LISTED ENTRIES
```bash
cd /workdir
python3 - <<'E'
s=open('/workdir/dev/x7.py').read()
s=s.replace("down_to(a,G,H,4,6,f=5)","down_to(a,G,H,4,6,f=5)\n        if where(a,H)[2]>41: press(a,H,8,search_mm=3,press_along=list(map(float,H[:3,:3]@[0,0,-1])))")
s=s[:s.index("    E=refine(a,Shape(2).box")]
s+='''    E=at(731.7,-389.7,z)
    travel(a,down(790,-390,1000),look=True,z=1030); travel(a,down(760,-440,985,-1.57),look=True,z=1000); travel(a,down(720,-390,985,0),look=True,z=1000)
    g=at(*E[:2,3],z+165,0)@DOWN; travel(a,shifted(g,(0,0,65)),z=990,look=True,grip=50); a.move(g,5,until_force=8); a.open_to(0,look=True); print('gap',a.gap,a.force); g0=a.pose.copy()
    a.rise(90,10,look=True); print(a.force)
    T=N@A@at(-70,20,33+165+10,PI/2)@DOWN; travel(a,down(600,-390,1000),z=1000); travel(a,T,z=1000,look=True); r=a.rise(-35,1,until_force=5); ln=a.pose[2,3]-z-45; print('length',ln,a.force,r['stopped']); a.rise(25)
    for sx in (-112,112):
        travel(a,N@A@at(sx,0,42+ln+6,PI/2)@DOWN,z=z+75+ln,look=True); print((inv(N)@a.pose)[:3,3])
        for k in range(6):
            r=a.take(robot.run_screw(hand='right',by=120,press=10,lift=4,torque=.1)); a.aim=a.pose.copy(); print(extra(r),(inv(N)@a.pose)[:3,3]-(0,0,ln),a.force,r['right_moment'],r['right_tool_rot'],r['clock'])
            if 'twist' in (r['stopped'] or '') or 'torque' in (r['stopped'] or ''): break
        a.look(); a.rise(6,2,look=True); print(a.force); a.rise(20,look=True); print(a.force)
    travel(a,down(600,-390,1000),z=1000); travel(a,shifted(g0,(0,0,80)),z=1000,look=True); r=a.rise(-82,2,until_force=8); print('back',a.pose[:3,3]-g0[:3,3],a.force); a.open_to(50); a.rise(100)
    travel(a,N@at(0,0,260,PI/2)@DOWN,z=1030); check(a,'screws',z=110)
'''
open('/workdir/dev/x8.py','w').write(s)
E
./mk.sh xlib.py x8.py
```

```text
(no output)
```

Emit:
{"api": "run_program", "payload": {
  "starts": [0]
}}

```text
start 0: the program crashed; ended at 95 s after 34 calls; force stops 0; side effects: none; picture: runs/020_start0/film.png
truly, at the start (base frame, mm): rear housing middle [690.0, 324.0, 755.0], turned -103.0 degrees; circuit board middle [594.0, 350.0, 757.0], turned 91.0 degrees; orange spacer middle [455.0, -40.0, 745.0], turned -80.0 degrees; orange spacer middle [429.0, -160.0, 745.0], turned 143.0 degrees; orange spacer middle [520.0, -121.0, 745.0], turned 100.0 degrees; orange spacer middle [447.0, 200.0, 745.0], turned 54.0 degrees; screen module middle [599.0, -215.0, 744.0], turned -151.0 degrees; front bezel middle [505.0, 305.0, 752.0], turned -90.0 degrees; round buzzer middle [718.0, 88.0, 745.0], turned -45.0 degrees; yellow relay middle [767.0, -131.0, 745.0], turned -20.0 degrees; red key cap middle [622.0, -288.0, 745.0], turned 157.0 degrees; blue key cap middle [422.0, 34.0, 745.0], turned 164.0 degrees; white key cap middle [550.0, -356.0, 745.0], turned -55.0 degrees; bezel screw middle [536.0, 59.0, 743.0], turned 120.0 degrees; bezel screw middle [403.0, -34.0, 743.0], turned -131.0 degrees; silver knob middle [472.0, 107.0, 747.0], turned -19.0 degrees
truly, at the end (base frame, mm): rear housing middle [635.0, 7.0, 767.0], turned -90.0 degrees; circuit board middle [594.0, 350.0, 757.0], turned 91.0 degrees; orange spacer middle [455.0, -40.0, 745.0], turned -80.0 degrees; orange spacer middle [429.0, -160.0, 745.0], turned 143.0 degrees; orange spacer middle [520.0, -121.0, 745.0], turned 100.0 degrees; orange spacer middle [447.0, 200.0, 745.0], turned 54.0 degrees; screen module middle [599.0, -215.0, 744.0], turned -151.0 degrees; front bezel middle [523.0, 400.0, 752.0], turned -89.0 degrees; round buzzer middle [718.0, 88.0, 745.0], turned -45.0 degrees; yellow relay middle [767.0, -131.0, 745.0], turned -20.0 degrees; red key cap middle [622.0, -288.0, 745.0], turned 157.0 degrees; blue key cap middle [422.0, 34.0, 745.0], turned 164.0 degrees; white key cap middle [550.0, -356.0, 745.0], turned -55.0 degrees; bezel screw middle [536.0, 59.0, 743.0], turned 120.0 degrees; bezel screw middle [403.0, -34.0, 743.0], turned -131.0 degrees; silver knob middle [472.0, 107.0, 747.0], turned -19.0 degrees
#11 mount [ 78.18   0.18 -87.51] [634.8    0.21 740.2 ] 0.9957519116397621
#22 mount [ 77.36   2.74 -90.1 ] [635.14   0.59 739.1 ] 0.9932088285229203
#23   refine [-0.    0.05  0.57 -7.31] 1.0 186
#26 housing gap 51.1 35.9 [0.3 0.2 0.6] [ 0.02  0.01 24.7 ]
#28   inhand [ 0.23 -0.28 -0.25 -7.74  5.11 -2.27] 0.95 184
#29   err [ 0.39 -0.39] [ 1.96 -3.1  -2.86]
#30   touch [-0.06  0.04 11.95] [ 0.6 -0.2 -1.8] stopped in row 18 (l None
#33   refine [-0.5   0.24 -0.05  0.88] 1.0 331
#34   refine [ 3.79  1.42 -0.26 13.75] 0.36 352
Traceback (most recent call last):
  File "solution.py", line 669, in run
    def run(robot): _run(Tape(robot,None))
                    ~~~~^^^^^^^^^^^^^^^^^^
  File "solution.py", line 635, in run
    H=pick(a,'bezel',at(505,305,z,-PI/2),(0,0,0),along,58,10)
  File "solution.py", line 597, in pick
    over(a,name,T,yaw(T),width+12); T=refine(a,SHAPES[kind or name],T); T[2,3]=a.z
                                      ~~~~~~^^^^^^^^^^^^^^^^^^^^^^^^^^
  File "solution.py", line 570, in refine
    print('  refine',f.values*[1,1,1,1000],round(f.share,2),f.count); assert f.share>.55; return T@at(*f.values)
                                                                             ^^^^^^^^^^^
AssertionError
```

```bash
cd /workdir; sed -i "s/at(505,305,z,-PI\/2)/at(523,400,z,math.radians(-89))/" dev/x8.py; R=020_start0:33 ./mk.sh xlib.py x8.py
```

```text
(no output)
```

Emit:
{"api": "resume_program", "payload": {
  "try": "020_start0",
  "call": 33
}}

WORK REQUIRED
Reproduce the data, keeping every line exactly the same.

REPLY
```bash
cd /workdir
python3 - <<'E'
s=open('/workdir/dev/x7.py').read()
s=s.replace("down_to(a,G,H,4,6,f=5)","down_to(a,G,H,4,6,f=5)\n        if where(a,H)[2]>41: press(a,H,8,search_mm=3,press_along=list(map(float,H[:3,:3]@[0,0,-1])))")
s=s[:s.index("    E=refine(a,Shape(2).box")]
s+='''    E=at(731.7,-389.7,z)
    travel(a,down(790,-390,1000),look=True,z=1030); travel(a,down(760,-440,985,-1.57),look=True,z=1000); travel(a,down(720,-390,985,0),look=True,z=1000)
    g=at(*E[:2,3],z+165,0)@DOWN; travel(a,shifted(g,(0,0,65)),z=990,look=True,grip=50); a.move(g,5,until_force=8); a.open_to(0,look=True); print('gap',a.gap,a.force); g0=a.pose.copy()
    a.rise(90,10,look=True); print(a.force)
    T=N@A@at(-70,20,33+165+10,PI/2)@DOWN; travel(a,down(600,-390,1000),z=1000); travel(a,T,z=1000,look=True); r=a.rise(-35,1,until_force=5); ln=a.pose[2,3]-z-45; print('length',ln,a.force,r['stopped']); a.rise(25)
    for sx in (-112,112):
        travel(a,N@A@at(sx,0,42+ln+6,PI/2)@DOWN,z=z+75+ln,look=True); print((inv(N)@a.pose)[:3,3])
        for k in range(6):
            r=a.take(robot.run_screw(hand='right',by=120,press=10,lift=4,torque=.1)); a.aim=a.pose.copy(); print(extra(r),(inv(N)@a.pose)[:3,3]-(0,0,ln),a.force,r['right_moment'],r['right_tool_rot'],r['clock'])
            if 'twist' in (r['stopped'] or '') or 'torque' in (r['stopped'] or ''): break
        a.look(); a.rise(6,2,look=True); print(a.force); a.rise(20,look=True); print(a.force)
    travel(a,down(600,-390,1000),z=1000); travel(a,shifted(g0,(0,0,80)),z=1000,look=True); r=a.rise(-82,2,until_force=8); print('back',a.pose[:3,3]-g0[:3,3],a.force); a.open_to(50); a.rise(100)
    travel(a,N@at(0,0,260,PI/2)@DOWN,z=1030); check(a,'screws',z=110)
'''
open('/workdir/dev/x8.py','w').write(s)
E
./mk.sh xlib.py x8.py
```

```text
(no output)
```

Emit:
{"api": "run_program", "payload": {
  "starts": [0]
}}

```text
start 0: the program crashed; ended at 95 s after 34 calls; force stops 0; side effects: none; picture: runs/020_start0/film.png
truly, at the start (base frame, mm): rear housing middle [690.0, 324.0, 755.0], turned -103.0 degrees; circuit board middle [594.0, 350.0, 757.0], turned 91.0 degrees; orange spacer middle [455.0, -40.0, 745.0], turned -80.0 degrees; orange spacer middle [429.0, -160.0, 745.0], turned 143.0 degrees; orange spacer middle [520.0, -121.0, 745.0], turned 100.0 degrees; orange spacer middle [447.0, 200.0, 745.0], turned 54.0 degrees; screen module middle [599.0, -215.0, 744.0], turned -151.0 degrees; front bezel middle [505.0, 305.0, 752.0], turned -90.0 degrees; round buzzer middle [718.0, 88.0, 745.0], turned -45.0 degrees; yellow relay middle [767.0, -131.0, 745.0], turned -20.0 degrees; red key cap middle [622.0, -288.0, 745.0], turned 157.0 degrees; blue key cap middle [422.0, 34.0, 745.0], turned 164.0 degrees; white key cap middle [550.0, -356.0, 745.0], turned -55.0 degrees; bezel screw middle [536.0, 59.0, 743.0], turned 120.0 degrees; bezel screw middle [403.0, -34.0, 743.0], turned -131.0 degrees; silver knob middle [472.0, 107.0, 747.0], turned -19.0 degrees
truly, at the end (base frame, mm): rear housing middle [635.0, 7.0, 767.0], turned -90.0 degrees; circuit board middle [594.0, 350.0, 757.0], turned 91.0 degrees; orange spacer middle [455.0, -40.0, 745.0], turned -80.0 degrees; orange spacer middle [429.0, -160.0, 745.0], turned 143.0 degrees; orange spacer middle [520.0, -121.0, 745.0], turned 100.0 degrees; orange spacer middle [447.0, 200.0, 745.0], turned 54.0 degrees; screen module middle [599.0, -215.0, 744.0], turned -151.0 degrees; front bezel middle [523.0, 400.0, 752.0], turned -89.0 degrees; round buzzer middle [718.0, 88.0, 745.0], turned -45.0 degrees; yellow relay middle [767.0, -131.0, 745.0], turned -20.0 degrees; red key cap middle [622.0, -288.0, 745.0], turned 157.0 degrees; blue key cap middle [422.0, 34.0, 745.0], turned 164.0 degrees; white key cap middle [550.0, -356.0, 745.0], turned -55.0 degrees; bezel screw middle [536.0, 59.0, 743.0], turned 120.0 degrees; bezel screw middle [403.0, -34.0, 743.0], turned -131.0 degrees; silver knob middle [472.0, 107.0, 747.0], turned -19.0 degrees
#11 mount [ 78.18   0.18 -87.51] [634.8    0.21 740.2 ] 0.9957519116397621
#22 mount [ 77.36   2.74 -90.1 ] [635.14   0.59 739.1 ] 0.9932088285229203
#23   refine [-0.    0.05  0.57 -7.31] 1.0 186
#26 housing gap 51.1 35.9 [0.3 0.2 0.6] [ 0.02  0.01 24.7 ]
#28   inhand [ 0.23 -0.28 -0.25 -7.74  5.11 -2.27] 0.95 184
#29   err [ 0.39 -0.39] [ 1.96 -3.1  -2.86]
#30   touch [-0.06  0.04 11.95] [ 0.6 -0.2 -1.8] stopped in row 18 (l None
#33   refine [-0.5   0.24 -0.05  0.88] 1.0 331
#34   refine [ 3.79  1.42 -0.26 13.75] 0.36 352
Traceback (most recent call last):
  File "solution.py", line 669, in run
    def run(robot): _run(Tape(robot,None))
                    ~~~~^^^^^^^^^^^^^^^^^^
  File "solution.py", line 635, in run
    H=pick(a,'bezel',at(505,305,z,-PI/2),(0,0,0),along,58,10)
  File "solution.py", line 597, in pick
    over(a,name,T,yaw(T),width+12); T=refine(a,SHAPES[kind or name],T); T[2,3]=a.z
                                      ~~~~~~^^^^^^^^^^^^^^^^^^^^^^^^^^
  File "solution.py", line 570, in refine
    print('  refine',f.values*[1,1,1,1000],round(f.share,2),f.count); assert f.share>.55; return T@at(*f.values)
                                                                             ^^^^^^^^^^^
AssertionError
```

```bash
cd /workdir; sed -i "s/at(505,305,z,-PI\/2)/at(523,400,z,math.radians(-89))/" dev/x8.py; R=020_start0:33 ./mk.sh xlib.py x8.py
```

```text
(no output)
```

Emit:
{"api": "resume_program", "payload": {
  "try": "020_start0",
  "call": 33
}}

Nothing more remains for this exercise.